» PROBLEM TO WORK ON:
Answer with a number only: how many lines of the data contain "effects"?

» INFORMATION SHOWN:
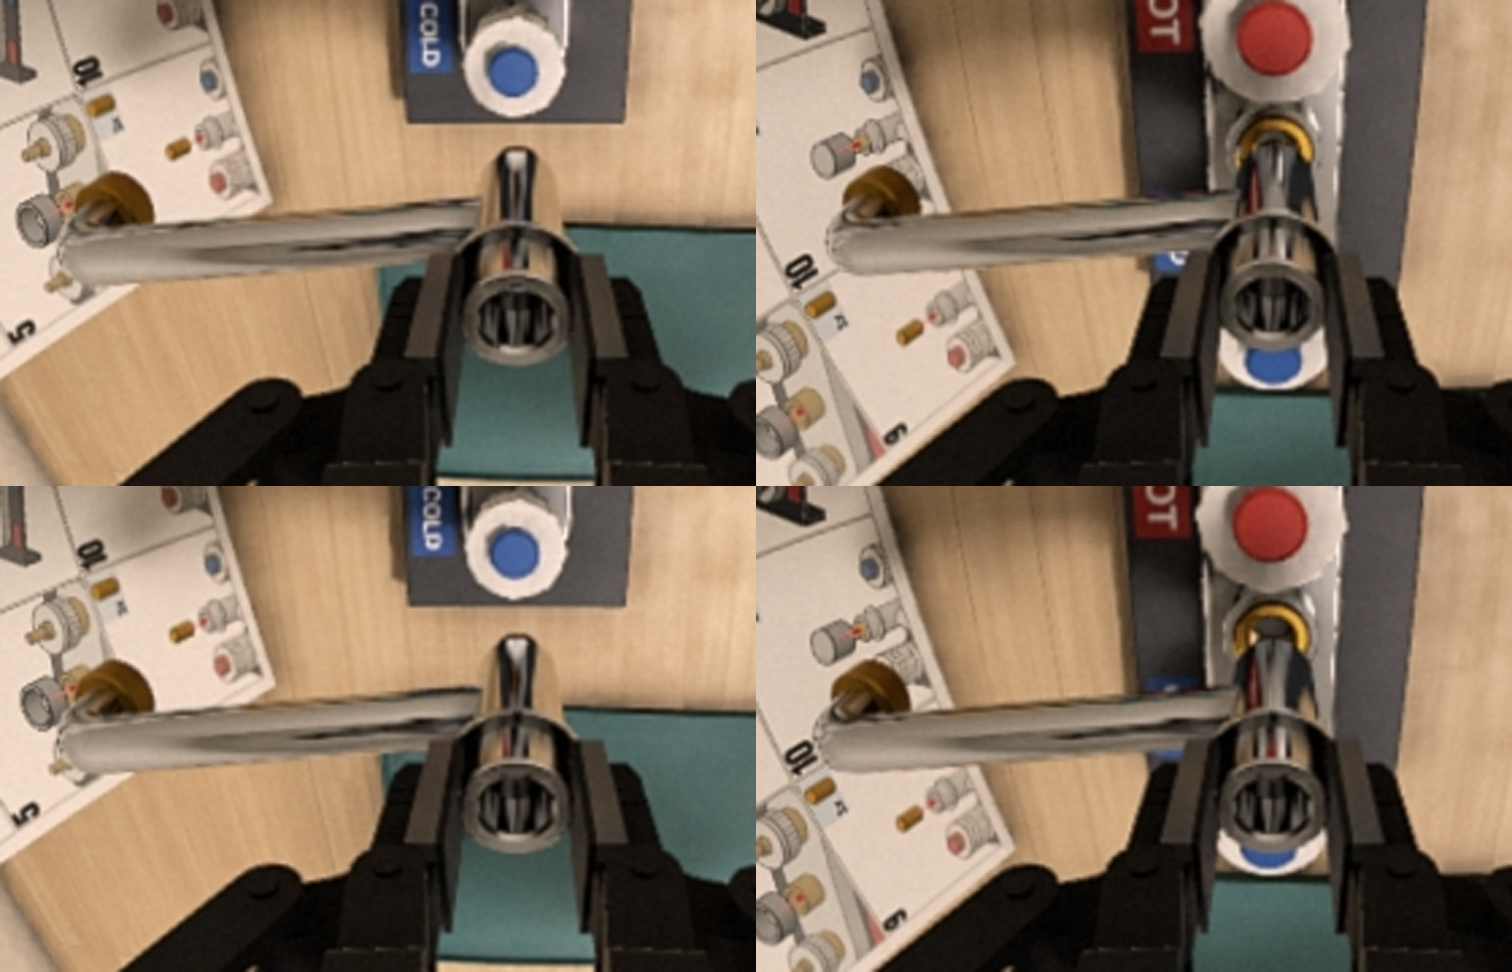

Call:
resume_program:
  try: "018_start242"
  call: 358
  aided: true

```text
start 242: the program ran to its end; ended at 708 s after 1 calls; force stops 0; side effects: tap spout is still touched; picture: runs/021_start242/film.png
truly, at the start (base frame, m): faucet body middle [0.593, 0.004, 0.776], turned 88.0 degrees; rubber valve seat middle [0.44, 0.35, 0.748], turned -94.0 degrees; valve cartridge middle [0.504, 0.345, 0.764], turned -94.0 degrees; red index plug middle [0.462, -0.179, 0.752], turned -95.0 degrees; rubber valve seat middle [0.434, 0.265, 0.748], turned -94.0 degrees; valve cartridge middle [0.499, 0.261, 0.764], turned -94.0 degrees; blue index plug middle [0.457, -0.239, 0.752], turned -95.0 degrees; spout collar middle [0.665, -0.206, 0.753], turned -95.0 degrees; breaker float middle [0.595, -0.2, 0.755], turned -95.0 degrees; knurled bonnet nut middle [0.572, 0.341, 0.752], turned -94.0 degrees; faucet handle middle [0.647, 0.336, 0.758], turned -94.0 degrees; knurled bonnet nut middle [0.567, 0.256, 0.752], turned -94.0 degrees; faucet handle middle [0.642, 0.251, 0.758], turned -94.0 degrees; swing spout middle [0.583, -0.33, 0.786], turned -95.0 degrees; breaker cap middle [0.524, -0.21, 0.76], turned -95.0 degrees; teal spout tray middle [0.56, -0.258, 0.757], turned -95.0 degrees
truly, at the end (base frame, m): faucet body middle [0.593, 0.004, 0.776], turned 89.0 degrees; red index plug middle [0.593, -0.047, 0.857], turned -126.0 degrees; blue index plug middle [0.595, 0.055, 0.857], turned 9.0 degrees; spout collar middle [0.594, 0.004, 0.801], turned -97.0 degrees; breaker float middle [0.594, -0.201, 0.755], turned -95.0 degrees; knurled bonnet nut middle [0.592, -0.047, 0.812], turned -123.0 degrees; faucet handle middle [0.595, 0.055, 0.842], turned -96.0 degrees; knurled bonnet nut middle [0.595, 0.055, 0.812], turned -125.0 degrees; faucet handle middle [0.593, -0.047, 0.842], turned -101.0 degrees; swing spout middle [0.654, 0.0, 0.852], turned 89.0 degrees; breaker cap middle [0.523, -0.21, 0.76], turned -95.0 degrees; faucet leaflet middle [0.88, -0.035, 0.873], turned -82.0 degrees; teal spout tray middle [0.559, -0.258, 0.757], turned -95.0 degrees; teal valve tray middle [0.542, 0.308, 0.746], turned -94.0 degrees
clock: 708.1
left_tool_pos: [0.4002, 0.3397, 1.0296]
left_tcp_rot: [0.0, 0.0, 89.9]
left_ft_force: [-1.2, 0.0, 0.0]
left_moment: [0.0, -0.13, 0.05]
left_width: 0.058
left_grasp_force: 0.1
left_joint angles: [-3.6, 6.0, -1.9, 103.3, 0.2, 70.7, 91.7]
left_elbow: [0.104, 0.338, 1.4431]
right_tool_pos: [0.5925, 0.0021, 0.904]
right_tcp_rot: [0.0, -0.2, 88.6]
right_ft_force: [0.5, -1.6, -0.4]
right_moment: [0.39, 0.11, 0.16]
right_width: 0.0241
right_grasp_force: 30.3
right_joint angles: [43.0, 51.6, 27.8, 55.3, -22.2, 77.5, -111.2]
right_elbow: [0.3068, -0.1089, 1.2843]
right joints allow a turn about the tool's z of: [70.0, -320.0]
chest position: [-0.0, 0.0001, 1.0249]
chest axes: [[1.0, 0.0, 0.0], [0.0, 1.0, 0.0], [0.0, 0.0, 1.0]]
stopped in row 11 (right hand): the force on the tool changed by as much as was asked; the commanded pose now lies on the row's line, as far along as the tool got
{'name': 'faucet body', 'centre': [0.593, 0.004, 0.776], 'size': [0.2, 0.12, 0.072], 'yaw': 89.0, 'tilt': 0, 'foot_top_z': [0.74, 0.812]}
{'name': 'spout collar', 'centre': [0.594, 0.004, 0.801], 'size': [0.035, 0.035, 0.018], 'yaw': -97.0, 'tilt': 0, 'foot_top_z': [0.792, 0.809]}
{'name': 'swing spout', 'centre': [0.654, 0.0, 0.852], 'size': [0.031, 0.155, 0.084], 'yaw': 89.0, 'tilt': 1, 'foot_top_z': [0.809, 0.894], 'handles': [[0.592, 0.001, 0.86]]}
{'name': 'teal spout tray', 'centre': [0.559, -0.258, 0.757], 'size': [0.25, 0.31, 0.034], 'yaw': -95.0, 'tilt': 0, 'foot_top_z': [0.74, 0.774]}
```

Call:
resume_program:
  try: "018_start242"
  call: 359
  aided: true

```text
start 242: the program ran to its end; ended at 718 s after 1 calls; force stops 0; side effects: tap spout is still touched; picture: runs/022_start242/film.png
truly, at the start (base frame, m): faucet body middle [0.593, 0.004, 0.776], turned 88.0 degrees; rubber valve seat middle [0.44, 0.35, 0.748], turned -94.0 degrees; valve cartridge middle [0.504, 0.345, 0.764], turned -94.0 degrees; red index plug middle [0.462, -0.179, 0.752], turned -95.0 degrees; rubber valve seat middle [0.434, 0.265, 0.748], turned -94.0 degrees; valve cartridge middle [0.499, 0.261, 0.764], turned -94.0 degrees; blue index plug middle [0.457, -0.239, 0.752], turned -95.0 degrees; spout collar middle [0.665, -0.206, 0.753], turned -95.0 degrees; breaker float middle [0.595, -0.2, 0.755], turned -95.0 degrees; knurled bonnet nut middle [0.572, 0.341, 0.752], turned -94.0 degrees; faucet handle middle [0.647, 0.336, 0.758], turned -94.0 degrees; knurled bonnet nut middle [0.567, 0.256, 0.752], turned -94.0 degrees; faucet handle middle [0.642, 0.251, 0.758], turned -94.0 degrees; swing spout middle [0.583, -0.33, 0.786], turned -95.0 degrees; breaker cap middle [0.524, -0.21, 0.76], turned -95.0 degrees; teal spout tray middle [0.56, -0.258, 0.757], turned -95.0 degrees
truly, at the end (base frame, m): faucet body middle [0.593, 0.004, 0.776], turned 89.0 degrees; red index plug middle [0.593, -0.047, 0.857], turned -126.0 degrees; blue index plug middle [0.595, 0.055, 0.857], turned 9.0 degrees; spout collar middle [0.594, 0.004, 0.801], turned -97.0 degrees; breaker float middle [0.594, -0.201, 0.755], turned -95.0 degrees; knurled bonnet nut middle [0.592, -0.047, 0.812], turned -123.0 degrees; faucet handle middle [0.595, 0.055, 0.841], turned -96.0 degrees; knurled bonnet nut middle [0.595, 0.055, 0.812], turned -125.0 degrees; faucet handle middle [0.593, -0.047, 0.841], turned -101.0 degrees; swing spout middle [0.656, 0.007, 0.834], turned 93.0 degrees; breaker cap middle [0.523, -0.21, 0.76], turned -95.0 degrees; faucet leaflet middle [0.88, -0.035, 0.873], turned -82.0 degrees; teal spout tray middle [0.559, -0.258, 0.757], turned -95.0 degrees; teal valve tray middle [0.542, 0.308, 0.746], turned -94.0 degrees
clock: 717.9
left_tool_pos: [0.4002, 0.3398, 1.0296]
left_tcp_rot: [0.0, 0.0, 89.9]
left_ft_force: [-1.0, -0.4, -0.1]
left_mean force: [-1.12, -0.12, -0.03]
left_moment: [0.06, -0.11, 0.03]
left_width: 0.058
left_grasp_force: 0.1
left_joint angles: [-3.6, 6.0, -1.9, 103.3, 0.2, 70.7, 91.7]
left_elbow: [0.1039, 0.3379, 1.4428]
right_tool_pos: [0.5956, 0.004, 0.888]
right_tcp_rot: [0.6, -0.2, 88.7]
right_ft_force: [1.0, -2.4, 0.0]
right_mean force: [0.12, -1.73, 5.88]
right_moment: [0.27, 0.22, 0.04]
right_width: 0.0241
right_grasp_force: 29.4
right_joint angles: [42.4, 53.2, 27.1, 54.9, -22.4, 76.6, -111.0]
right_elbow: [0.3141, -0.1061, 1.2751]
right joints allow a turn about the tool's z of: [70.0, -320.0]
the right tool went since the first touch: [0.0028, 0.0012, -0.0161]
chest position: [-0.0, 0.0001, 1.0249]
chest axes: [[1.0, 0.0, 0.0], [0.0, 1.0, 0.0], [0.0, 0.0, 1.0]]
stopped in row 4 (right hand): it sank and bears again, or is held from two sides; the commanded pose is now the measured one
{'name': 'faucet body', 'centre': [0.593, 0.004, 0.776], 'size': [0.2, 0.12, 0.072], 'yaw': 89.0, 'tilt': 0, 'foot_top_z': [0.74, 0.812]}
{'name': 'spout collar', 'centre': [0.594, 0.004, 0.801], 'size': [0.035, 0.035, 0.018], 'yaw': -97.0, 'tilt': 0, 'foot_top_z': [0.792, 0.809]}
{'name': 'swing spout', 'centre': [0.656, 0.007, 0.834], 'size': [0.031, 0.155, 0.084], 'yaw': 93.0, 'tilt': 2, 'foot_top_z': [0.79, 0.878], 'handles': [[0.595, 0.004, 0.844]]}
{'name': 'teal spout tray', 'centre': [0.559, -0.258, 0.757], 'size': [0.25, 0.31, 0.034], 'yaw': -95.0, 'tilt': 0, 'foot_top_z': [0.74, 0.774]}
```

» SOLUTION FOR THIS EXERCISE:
2